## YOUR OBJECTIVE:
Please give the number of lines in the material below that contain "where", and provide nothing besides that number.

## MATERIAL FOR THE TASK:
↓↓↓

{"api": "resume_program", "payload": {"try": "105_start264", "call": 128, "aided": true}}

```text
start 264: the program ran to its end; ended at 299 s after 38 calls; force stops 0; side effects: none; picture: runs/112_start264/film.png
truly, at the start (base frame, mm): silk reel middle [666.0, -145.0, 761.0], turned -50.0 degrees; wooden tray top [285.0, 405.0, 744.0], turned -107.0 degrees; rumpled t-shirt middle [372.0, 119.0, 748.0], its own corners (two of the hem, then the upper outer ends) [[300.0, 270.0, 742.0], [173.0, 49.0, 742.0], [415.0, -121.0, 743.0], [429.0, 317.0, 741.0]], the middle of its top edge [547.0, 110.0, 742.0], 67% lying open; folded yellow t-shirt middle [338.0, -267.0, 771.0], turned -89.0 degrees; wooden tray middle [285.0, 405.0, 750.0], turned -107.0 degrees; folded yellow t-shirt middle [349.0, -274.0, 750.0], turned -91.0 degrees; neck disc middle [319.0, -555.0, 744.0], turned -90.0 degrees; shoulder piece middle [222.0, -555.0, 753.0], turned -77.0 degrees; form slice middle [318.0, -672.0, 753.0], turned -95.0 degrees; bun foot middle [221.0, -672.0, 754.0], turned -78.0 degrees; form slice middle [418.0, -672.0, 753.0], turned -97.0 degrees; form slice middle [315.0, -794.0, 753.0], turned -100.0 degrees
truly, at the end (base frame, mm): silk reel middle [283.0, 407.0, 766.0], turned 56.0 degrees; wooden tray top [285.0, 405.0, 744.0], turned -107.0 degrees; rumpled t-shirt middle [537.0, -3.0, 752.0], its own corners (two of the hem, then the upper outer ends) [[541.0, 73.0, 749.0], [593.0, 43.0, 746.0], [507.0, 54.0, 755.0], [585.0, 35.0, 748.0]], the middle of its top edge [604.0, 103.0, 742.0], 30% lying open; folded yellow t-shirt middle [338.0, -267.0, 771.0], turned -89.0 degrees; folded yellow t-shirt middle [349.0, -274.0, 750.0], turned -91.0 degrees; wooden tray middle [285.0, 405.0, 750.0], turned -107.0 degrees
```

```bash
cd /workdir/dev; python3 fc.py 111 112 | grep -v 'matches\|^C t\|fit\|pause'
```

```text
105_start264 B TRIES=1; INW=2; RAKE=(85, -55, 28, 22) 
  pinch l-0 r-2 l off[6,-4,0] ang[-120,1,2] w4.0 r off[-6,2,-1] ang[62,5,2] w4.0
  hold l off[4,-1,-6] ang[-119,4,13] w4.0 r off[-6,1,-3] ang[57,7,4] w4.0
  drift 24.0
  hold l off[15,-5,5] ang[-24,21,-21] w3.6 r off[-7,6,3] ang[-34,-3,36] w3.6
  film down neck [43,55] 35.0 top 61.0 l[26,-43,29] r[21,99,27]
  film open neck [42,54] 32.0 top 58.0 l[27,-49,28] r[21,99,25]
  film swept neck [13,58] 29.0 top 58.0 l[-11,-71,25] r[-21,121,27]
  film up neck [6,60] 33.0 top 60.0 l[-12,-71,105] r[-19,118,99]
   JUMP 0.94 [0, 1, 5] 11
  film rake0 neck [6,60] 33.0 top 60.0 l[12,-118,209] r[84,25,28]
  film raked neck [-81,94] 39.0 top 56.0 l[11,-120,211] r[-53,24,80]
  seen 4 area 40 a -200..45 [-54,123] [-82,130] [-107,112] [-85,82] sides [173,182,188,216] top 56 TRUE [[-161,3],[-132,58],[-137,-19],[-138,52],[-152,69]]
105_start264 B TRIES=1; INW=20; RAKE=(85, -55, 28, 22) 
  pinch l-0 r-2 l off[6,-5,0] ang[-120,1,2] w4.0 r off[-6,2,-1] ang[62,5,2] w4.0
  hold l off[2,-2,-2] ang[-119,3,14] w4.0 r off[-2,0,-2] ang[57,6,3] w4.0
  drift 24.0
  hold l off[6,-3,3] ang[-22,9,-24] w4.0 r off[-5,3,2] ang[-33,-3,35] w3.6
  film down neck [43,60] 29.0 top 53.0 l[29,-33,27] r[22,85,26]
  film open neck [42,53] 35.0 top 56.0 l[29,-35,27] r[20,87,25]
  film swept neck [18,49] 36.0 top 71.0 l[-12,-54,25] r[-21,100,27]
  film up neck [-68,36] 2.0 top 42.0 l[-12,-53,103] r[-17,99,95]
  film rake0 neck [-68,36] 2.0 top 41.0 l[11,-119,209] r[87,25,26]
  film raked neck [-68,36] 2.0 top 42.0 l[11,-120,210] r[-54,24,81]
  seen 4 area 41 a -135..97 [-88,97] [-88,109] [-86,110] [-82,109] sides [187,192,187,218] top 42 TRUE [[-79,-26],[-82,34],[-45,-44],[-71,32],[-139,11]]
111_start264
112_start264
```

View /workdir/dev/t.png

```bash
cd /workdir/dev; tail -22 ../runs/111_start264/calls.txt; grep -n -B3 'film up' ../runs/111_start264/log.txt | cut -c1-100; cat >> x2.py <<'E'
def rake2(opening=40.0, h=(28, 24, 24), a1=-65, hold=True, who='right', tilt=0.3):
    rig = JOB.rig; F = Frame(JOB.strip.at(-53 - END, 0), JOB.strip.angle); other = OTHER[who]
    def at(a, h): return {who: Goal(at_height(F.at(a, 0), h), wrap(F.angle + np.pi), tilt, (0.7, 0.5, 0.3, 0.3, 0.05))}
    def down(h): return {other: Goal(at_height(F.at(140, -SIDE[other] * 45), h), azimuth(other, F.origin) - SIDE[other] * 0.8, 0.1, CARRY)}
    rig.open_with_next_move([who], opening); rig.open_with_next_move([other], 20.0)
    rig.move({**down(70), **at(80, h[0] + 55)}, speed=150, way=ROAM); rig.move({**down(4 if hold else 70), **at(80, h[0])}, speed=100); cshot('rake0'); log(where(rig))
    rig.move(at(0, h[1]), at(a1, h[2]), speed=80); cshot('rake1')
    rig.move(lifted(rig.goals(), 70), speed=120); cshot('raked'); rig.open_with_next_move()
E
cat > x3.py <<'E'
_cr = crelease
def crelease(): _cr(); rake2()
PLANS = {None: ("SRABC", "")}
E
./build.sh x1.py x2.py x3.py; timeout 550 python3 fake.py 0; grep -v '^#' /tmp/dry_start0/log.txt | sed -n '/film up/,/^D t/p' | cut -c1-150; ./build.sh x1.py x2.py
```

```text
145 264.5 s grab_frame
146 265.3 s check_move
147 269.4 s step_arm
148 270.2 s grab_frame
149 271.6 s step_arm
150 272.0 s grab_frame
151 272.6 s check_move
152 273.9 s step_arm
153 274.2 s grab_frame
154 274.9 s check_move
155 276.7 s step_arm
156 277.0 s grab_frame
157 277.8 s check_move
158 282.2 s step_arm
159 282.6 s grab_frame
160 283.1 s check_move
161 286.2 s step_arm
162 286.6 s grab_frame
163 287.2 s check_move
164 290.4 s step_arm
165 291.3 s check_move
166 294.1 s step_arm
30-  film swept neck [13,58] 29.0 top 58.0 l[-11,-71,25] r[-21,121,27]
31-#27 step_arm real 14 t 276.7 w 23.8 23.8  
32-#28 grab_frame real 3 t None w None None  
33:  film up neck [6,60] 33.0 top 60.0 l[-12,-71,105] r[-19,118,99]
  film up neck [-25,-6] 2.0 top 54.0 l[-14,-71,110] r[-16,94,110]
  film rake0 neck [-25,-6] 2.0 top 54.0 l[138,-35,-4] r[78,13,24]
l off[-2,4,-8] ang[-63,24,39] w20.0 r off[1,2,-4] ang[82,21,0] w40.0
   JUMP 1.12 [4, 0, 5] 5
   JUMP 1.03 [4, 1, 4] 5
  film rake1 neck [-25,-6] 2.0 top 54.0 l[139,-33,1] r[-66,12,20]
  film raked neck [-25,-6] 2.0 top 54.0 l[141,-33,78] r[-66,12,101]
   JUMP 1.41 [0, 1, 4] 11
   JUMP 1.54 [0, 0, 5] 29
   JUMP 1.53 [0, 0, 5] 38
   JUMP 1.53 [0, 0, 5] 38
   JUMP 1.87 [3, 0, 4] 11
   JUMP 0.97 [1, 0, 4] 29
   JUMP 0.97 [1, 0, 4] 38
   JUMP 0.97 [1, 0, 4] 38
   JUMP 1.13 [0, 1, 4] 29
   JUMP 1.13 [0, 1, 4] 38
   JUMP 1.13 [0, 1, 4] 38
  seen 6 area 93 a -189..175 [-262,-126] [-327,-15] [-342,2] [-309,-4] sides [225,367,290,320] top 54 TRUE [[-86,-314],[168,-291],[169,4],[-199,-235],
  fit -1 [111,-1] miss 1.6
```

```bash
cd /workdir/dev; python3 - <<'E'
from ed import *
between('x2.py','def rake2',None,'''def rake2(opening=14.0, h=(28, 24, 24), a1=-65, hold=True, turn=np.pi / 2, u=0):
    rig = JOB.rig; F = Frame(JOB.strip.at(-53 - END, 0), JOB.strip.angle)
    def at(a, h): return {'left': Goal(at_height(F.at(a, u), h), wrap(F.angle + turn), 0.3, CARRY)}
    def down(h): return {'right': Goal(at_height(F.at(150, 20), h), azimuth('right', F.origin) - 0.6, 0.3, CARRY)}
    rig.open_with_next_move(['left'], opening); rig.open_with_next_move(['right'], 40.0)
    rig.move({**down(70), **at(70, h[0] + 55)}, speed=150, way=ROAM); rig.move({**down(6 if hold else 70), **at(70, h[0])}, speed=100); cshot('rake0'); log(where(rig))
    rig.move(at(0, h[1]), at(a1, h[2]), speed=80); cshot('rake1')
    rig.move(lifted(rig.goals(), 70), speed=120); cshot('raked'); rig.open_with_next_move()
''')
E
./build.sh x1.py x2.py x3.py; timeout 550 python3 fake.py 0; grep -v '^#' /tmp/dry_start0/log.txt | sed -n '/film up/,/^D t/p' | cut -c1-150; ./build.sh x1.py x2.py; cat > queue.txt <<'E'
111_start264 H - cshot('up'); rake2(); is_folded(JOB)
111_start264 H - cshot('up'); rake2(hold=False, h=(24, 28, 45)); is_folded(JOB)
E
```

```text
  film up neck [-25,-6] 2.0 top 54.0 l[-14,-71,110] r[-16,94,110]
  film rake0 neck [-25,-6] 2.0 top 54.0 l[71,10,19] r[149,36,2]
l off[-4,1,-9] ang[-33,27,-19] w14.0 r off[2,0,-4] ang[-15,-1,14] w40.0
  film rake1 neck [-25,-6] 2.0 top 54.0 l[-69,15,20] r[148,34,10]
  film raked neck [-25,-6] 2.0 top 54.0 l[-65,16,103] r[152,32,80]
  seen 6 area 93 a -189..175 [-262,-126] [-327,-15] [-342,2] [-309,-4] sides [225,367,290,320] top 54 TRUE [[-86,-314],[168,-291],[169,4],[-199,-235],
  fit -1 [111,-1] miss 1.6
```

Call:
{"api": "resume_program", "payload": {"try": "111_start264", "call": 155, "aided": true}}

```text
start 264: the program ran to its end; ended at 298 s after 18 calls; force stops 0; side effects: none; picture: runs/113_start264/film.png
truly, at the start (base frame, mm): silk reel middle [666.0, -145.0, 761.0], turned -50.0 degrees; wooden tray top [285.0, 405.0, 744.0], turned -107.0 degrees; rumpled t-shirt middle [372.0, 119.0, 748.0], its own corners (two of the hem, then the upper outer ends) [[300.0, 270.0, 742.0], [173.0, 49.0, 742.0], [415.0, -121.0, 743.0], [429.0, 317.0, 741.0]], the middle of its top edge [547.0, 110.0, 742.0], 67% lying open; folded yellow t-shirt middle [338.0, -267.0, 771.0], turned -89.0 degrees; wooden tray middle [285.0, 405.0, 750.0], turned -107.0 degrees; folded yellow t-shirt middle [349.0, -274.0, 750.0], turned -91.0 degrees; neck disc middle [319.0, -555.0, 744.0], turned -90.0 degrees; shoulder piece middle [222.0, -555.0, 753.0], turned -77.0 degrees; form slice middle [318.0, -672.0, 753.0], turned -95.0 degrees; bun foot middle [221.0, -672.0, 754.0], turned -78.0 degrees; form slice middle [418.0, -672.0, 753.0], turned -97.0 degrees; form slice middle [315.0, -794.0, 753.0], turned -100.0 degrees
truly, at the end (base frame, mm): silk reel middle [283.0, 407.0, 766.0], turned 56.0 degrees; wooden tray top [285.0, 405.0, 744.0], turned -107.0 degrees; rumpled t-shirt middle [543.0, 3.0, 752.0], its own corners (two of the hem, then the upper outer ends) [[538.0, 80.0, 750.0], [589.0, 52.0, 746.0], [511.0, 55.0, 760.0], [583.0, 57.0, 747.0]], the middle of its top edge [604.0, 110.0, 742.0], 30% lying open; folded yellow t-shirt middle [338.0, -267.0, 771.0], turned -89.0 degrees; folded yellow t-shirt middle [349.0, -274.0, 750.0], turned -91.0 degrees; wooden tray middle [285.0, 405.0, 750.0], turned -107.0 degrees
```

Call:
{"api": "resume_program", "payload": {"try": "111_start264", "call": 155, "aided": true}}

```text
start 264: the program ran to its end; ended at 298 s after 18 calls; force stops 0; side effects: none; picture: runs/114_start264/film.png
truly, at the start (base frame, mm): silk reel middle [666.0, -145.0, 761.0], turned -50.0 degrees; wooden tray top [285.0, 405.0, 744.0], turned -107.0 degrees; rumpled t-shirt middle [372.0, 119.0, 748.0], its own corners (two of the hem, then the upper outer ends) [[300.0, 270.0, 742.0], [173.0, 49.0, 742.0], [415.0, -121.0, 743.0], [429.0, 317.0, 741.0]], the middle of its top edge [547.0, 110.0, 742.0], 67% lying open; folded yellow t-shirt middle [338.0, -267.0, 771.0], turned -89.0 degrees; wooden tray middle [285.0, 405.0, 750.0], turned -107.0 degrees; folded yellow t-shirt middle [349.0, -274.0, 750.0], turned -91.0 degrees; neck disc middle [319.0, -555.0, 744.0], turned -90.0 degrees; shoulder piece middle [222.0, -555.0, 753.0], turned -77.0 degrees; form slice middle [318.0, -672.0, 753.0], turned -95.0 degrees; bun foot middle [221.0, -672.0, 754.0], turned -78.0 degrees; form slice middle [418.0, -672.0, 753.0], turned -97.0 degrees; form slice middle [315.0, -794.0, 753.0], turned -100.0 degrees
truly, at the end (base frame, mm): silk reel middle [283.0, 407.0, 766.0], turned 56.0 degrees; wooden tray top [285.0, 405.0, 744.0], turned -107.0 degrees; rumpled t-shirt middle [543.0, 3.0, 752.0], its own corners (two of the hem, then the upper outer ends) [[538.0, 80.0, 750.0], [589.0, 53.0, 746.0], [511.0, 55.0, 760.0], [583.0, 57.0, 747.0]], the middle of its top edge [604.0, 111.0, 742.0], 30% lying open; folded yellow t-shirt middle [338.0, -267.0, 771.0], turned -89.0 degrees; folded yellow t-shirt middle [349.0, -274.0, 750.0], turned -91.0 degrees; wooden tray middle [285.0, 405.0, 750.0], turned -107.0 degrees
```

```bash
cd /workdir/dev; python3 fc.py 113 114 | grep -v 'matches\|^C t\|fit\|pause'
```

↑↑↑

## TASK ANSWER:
2